Auditor General Edward Ouko
Auditor General Edward Ouko in 2017 survived a petition in Parliament to remove him from office as well as attacks by Uhuru after he raised a storm tracking down the proceeds of Kenya’s first Sh200 billion Eurobond.
This year, the career accountant once again went on the warpath revealing rampant corruption at several State corporations and county offices.
Mr Ouko, who is a Fellow of the Institute of Chartered Accountants of England and Wales (FCA) and is a co-opted council member representing Africa, is much-revered in public finance.
Before his appointment to the post in 2011, he served as the Auditor General at the African Development Bank where he directed the audit function and was also in charge of the anti-corruption and fraud function for several years.
Just this month, Ouko made headlines when an alleged leaked memo from his office revealed that the Kenya Ports Authority may lose ownership of the Port of Mombasa after it was used as collateral for the loan to construct the Standard Gauge Railway.
The Auditor General, who has since disowned the memo, will be hard pressed to clarify and make public the terms of the loans Kenya owes to China amid growing concerns of the country falling into a debt trap.
Sylvia Mulinge, Safaricom and Vodacom
Relations between Kenya and Tanzania have been dogged by mistrust in the past and 2018 was not different.
A trade war that had been simmering between the two East African Community neighbours since 2016 boiled over last year as revenue authorities in respective countries introduced a series of tariffs against each other. The tariffs hit manufacturers and exporters in both countries with exports to Tanzania recording a significant 37 per cent decline from Sh34 billion recorded in 2016 to Sh22 billion recorded in 2017.
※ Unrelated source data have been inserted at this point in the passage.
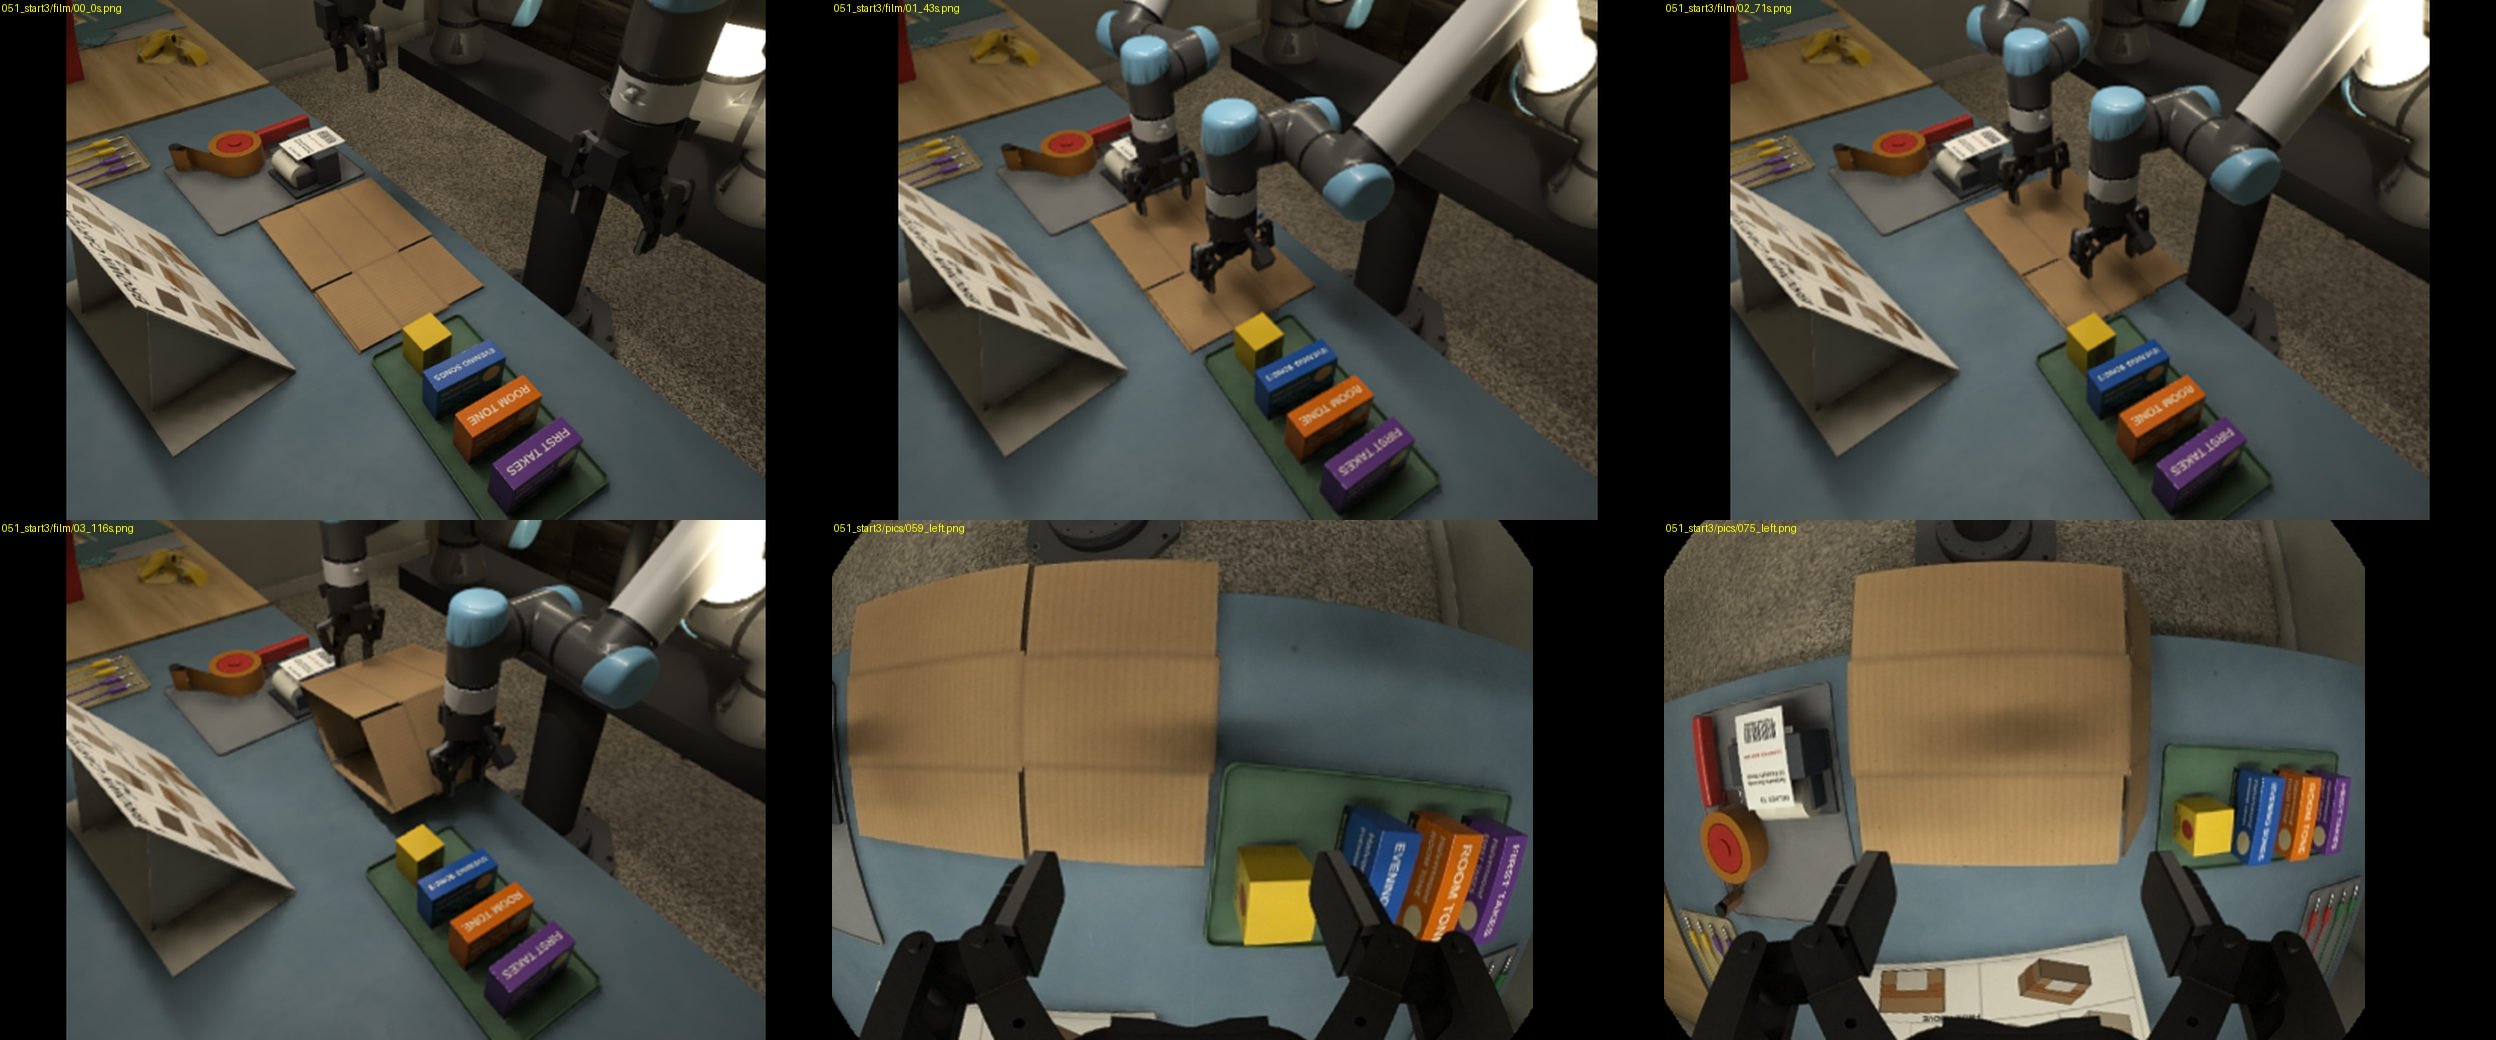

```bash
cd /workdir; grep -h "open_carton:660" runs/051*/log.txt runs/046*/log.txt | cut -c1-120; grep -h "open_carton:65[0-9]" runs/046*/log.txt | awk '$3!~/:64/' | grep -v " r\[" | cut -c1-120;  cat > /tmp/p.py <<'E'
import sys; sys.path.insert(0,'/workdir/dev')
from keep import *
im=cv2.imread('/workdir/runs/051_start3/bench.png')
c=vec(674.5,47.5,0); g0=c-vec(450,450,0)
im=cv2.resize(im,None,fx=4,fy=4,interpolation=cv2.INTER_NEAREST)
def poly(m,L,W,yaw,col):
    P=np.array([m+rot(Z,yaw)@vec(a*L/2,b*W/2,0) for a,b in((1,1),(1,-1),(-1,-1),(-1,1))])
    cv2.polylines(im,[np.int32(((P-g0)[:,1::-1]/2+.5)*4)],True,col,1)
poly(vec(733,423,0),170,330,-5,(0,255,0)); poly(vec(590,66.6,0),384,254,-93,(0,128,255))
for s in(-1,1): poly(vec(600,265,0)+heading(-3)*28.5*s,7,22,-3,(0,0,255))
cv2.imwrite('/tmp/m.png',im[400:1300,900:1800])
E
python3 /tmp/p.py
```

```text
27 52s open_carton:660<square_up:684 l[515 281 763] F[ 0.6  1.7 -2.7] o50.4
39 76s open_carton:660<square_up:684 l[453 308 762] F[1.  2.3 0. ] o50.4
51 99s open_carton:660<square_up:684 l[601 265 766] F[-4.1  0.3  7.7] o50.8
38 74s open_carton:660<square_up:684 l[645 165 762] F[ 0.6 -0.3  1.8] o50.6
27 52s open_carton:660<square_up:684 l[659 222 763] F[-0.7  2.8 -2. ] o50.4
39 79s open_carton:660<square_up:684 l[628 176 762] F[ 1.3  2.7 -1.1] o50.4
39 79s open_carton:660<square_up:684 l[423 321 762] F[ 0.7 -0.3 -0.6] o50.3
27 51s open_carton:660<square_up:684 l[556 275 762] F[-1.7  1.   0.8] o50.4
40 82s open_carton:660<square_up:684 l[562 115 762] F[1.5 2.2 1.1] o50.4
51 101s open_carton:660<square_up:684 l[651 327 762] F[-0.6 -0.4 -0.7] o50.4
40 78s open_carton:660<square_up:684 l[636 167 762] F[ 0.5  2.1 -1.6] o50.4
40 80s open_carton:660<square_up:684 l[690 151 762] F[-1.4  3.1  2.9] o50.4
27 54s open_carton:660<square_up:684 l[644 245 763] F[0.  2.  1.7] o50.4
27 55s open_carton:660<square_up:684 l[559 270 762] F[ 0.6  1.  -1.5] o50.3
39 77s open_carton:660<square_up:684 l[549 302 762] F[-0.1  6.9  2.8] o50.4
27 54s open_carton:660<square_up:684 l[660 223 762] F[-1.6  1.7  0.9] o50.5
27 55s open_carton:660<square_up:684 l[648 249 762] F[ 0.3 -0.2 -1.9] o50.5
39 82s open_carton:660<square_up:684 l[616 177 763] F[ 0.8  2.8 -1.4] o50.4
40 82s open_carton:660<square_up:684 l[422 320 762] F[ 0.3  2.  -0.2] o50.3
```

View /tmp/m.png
However, it was Tanzania’s refusal to give Safaricom executive Sylivia Mulinge a work permit that underlined the frosty relations between the two countries.
In June this year, Vodacom Tanzania appointed Sylvia Mulinge as CEO but after three months of deliberations Tanzania’s Labour Commissioner denied to issue her with a work permit, forcing the company to select another candidate.
“Vodacom Tanzania remains fully committed to identifying a candidate that will not only inspire confidence in investors but also have the requisite governance capability as CEO of a listed company,” said the company in a statement.Mulinge returned to Safaricom where she is now the Chief Customer Officer.